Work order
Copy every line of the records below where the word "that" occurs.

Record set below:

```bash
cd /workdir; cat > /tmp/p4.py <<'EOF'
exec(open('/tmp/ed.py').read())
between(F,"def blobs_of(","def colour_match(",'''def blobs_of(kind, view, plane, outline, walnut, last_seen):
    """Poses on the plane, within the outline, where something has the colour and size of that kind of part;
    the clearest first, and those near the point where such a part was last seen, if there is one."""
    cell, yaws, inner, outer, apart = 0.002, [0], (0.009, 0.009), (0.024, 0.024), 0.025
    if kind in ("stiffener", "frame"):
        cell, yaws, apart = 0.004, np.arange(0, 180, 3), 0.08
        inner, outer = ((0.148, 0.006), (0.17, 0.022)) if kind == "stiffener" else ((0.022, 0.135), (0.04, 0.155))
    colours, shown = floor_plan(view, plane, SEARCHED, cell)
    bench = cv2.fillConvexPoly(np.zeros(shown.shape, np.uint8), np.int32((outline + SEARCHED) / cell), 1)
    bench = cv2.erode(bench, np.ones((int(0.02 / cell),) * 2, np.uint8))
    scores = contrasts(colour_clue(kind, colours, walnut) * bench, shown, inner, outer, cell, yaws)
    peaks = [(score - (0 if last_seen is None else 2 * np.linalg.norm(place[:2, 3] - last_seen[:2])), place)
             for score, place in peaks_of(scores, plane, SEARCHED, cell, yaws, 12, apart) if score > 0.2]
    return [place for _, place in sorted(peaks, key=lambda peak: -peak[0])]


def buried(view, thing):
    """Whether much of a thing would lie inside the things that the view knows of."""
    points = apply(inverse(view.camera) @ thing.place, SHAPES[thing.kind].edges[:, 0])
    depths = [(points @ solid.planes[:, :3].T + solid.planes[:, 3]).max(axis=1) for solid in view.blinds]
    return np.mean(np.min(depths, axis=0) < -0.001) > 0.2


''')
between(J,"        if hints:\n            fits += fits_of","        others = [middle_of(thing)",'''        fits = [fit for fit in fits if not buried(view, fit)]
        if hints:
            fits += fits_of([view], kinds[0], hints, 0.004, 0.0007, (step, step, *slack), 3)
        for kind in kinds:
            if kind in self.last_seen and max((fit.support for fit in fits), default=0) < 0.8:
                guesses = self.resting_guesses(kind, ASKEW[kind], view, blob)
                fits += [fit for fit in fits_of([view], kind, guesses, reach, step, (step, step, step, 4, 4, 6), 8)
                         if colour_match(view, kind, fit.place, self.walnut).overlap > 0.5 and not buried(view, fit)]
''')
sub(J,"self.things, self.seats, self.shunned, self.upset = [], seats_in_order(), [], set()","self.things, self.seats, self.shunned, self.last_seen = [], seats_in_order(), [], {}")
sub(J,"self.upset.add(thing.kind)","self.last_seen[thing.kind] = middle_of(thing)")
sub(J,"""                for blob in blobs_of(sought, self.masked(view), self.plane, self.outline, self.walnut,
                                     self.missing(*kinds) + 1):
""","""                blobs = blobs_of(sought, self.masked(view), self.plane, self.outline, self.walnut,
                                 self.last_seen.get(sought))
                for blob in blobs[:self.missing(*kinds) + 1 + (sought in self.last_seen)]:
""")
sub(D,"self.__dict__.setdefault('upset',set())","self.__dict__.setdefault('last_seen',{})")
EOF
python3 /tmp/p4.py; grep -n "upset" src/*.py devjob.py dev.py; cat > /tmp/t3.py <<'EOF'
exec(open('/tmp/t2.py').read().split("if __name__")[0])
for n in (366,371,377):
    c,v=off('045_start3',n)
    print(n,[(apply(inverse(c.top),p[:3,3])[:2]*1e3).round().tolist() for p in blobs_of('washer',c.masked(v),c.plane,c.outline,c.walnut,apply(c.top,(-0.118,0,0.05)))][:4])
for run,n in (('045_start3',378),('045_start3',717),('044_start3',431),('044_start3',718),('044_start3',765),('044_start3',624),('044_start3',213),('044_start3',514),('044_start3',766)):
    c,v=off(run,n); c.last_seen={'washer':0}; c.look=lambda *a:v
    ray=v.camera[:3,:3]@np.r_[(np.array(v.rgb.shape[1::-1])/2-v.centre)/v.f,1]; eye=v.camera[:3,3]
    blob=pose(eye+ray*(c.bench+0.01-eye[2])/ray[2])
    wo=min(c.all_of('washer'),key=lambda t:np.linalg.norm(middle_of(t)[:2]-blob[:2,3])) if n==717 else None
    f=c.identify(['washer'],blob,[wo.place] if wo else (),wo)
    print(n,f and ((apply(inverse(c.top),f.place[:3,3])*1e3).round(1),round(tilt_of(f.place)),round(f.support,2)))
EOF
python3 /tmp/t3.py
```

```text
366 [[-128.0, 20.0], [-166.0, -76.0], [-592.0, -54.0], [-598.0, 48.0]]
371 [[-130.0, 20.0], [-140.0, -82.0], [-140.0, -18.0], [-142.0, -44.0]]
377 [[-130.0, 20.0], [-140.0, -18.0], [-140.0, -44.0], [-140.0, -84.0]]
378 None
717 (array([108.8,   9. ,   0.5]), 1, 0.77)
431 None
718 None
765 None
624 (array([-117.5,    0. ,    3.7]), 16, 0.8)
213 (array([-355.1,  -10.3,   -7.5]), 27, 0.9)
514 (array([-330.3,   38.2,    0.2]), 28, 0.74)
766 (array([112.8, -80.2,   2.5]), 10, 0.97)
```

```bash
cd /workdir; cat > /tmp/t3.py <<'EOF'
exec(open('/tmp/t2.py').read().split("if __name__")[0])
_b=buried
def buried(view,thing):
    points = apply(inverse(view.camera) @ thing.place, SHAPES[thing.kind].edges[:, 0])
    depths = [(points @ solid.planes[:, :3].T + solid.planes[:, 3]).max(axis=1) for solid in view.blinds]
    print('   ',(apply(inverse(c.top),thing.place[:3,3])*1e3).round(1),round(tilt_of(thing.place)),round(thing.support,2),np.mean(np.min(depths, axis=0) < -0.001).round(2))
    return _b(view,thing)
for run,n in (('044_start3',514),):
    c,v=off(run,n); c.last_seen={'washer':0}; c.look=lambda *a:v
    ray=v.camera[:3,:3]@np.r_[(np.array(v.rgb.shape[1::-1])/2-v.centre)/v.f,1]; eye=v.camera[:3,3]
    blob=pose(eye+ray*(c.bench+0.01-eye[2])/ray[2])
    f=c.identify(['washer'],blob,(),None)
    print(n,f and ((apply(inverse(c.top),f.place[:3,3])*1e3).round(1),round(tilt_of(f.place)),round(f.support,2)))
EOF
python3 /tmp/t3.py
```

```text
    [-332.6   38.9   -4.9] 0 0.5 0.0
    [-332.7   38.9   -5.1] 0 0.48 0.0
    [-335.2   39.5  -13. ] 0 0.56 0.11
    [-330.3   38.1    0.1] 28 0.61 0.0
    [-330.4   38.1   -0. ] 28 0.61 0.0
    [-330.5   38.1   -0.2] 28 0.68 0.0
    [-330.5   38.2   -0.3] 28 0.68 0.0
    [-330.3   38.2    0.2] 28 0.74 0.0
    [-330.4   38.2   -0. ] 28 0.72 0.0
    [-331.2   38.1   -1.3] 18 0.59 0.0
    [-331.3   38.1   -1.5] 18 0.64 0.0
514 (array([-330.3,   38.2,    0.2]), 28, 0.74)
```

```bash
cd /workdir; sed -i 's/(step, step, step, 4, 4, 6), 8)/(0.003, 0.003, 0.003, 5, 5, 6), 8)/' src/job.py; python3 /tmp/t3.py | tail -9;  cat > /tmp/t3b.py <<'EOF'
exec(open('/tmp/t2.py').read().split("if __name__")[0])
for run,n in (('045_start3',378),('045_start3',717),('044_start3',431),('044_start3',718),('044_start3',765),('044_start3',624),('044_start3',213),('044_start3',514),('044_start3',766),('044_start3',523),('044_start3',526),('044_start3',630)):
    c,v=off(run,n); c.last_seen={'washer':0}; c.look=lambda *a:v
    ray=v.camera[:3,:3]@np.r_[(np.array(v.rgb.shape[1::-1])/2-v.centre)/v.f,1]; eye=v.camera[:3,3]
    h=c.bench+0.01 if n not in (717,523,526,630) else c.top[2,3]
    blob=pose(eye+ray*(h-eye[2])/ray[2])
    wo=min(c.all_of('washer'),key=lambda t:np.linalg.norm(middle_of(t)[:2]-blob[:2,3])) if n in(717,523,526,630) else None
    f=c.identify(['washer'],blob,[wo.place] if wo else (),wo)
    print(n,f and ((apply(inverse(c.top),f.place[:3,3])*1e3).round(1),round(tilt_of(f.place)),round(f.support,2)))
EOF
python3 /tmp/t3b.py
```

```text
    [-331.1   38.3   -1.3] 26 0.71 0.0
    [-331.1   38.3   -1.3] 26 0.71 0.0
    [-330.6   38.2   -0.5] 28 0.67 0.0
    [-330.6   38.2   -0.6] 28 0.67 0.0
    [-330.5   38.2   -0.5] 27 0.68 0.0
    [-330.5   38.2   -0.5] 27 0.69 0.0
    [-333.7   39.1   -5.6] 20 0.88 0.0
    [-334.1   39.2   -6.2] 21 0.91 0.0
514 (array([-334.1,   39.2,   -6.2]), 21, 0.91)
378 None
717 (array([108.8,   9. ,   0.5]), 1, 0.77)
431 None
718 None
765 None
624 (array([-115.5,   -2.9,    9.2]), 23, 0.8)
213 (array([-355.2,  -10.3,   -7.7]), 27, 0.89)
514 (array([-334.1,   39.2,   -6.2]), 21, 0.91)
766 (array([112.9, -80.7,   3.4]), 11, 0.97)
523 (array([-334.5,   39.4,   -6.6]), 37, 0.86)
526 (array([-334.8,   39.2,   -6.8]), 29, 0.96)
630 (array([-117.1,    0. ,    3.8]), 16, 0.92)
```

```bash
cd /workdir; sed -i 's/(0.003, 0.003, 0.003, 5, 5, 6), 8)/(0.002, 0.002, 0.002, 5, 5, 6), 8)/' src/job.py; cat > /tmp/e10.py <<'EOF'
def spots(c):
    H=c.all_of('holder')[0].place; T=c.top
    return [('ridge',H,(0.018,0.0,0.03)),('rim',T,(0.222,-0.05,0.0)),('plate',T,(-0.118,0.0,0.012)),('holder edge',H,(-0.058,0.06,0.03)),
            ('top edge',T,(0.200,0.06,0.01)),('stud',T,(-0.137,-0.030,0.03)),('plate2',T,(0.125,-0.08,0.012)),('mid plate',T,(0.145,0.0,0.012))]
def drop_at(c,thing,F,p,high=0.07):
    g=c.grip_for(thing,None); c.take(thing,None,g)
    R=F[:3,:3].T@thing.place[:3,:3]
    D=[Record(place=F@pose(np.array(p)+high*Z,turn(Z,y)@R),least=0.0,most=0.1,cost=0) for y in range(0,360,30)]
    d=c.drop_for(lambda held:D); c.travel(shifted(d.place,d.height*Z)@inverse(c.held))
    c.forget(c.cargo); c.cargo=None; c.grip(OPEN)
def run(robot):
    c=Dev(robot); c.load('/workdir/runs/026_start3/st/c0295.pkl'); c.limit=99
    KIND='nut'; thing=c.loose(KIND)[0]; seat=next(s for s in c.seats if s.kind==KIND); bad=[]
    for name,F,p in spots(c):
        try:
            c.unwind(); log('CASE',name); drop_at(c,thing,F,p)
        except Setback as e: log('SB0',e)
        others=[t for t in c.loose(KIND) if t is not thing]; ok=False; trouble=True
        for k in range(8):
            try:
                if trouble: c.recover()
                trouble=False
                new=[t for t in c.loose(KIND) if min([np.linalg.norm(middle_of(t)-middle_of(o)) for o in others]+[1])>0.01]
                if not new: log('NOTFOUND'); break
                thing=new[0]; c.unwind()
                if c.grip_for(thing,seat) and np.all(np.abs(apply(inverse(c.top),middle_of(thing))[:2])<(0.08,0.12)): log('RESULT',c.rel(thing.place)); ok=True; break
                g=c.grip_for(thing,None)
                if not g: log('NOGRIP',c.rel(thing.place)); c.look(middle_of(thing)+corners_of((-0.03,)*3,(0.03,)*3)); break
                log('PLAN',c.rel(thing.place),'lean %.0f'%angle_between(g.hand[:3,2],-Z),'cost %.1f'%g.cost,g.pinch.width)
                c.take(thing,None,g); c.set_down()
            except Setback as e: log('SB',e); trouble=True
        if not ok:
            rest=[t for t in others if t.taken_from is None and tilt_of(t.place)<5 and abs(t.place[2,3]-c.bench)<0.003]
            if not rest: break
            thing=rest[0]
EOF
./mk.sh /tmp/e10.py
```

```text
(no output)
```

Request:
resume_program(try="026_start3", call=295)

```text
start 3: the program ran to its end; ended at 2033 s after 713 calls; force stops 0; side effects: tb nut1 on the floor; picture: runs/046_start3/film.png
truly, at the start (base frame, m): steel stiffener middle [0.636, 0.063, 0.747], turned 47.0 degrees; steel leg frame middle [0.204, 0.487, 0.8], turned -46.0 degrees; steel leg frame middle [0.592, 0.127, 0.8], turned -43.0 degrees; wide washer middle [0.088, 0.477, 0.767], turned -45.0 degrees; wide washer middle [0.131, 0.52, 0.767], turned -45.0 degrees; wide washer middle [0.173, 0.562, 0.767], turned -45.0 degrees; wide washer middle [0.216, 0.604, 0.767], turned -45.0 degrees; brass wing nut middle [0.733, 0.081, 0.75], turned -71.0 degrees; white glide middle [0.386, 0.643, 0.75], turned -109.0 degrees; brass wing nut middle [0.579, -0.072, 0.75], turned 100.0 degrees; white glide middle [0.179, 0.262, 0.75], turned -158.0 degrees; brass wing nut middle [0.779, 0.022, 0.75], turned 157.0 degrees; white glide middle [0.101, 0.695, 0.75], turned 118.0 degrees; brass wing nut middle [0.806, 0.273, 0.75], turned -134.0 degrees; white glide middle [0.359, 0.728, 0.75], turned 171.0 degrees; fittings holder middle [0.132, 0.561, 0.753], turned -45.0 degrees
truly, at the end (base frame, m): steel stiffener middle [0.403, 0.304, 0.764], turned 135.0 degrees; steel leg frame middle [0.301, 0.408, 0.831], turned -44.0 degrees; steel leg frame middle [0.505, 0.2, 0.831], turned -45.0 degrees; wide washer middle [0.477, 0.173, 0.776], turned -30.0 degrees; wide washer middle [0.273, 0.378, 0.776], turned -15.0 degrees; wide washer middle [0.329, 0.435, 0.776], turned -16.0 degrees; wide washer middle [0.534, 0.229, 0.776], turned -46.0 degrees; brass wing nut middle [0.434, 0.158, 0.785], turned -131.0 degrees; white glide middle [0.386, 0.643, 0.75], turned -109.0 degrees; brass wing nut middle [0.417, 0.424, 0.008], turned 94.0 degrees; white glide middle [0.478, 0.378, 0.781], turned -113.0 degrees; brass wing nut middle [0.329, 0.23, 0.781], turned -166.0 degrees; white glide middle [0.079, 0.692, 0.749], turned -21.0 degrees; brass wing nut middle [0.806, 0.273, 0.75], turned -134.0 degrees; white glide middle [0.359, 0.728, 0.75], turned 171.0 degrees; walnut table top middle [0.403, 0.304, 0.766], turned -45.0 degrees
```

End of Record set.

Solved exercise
    """Poses on the plane, within the outline, where something has the colour and size of that kind of part;
    """Whether much of a thing would lie inside the things that the view knows of."""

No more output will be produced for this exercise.